[RFC PATCH] dmabuf-sync: Introduce buffer synchronization framework

Jerome Glisse j.glisse at gmail.com
Tue Jun 25 07:49:43 PDT 2013


On Tue, Jun 25, 2013 at 10:17 AM, Inki Dae <daeinki at gmail.com> wrote:
> 2013/6/25 Rob Clark <robdclark at gmail.com>:
>> On Tue, Jun 25, 2013 at 5:09 AM, Inki Dae <daeinki at gmail.com> wrote:
>>>> that
>>>> should be the role of kernel memory management which of course needs
>>>> synchronization btw A and B. But in no case this should be done using
>>>> dma-buf. dma-buf is for sharing content btw different devices not
>>>> sharing resources.
>>>>
>>>
>>> hmm, is that true? And are you sure? Then how do you think about
>>> reservation? the reservation also uses dma-buf with same reason as long as I
>>> know: actually, we use reservation to use dma-buf. As you may know, a
>>> reservation object is allocated and initialized when a buffer object is
>>> exported to a dma buf.
>>
>> no, this is why the reservation object can be passed in when you
>> construction the dmabuf.
>
> Right, that way, we could use dma buf for buffer synchronization. I
> just wanted to ask for why Jerome said that "dma-buf is for sharing
> content btw different devices not sharing resources".
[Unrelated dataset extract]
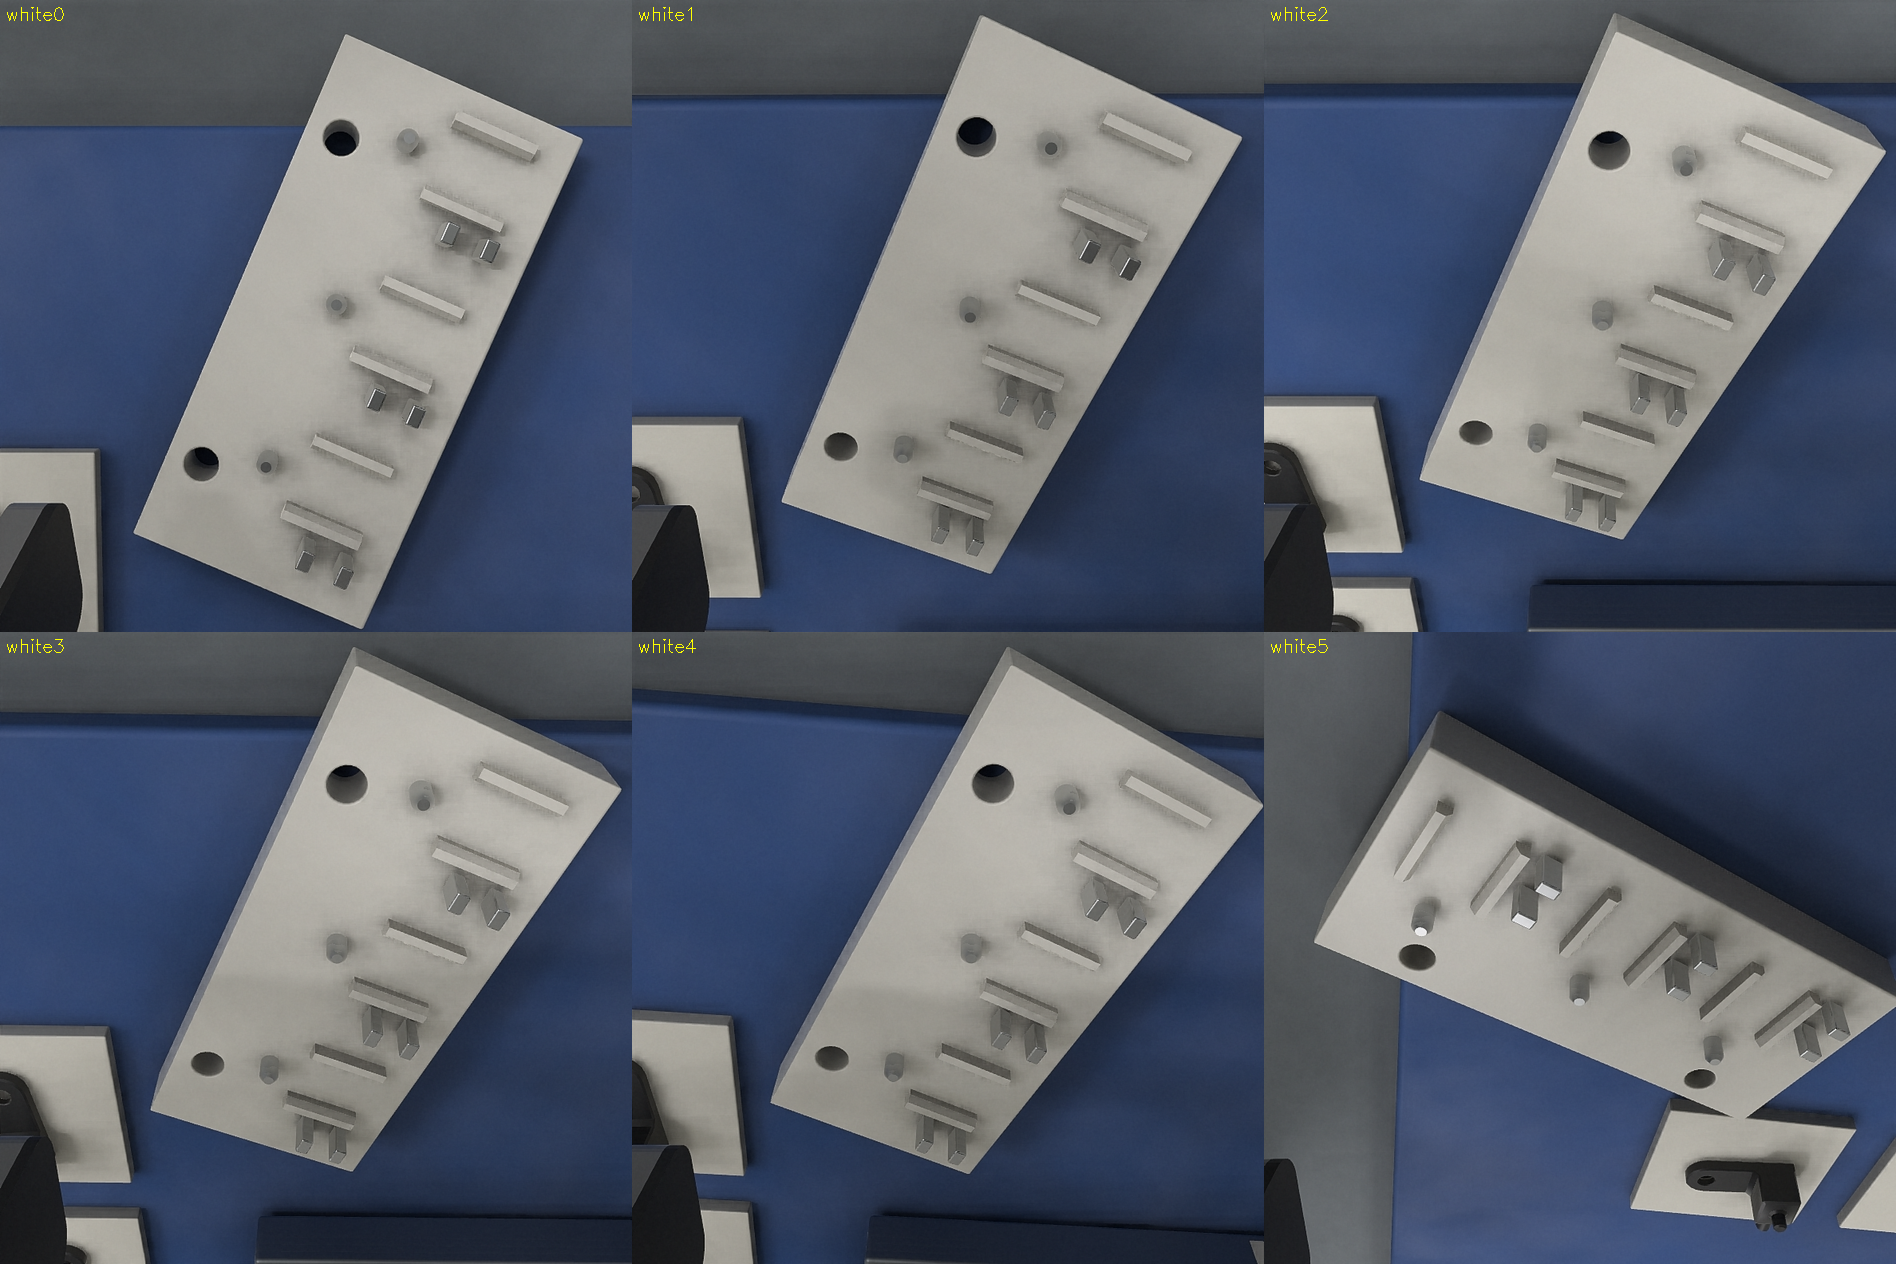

>From memory, the motivation of dma-buf was to done for few use case,
among them webcam capturing frame into a buffer and having gpu using
it directly without memcpy, or one big gpu rendering a scene into a
buffer that is then use by low power gpu for display ie it was done to
allow different device to operate on same data using same backing
memory.

AFAICT you seem to want to use dma-buf to create scratch buffer, ie a
process needs to use X amount of memory for an operation, it can
release|free this memory once its done and a process B can the use
this X memory for its own operation discarding content of process A. I
presume that next frame would have the sequence repeat, process A do
something, then process B does its thing. So to me it sounds like you
want to implement global scratch buffer using the dmabuf API and that
sounds bad to me.

I know most closed driver have several pool of memory, long lived
object, short lived object and scratch space, then user space allocate
from one of this pool and there is synchronization done by driver
using driver specific API to reclaim memory. Of course this work
nicely if you only talking about one logic block or at very least hw
that have one memory controller.

Now if you are thinking of doing scratch buffer for several different
device and share the memory among then you need to be aware of
security implication, most obvious being that you don't want process B
being able to read process A scratch memory. I know the argument about
it being graphic but one day this might become gpu code and it might
be able to insert jump to malicious gpu code.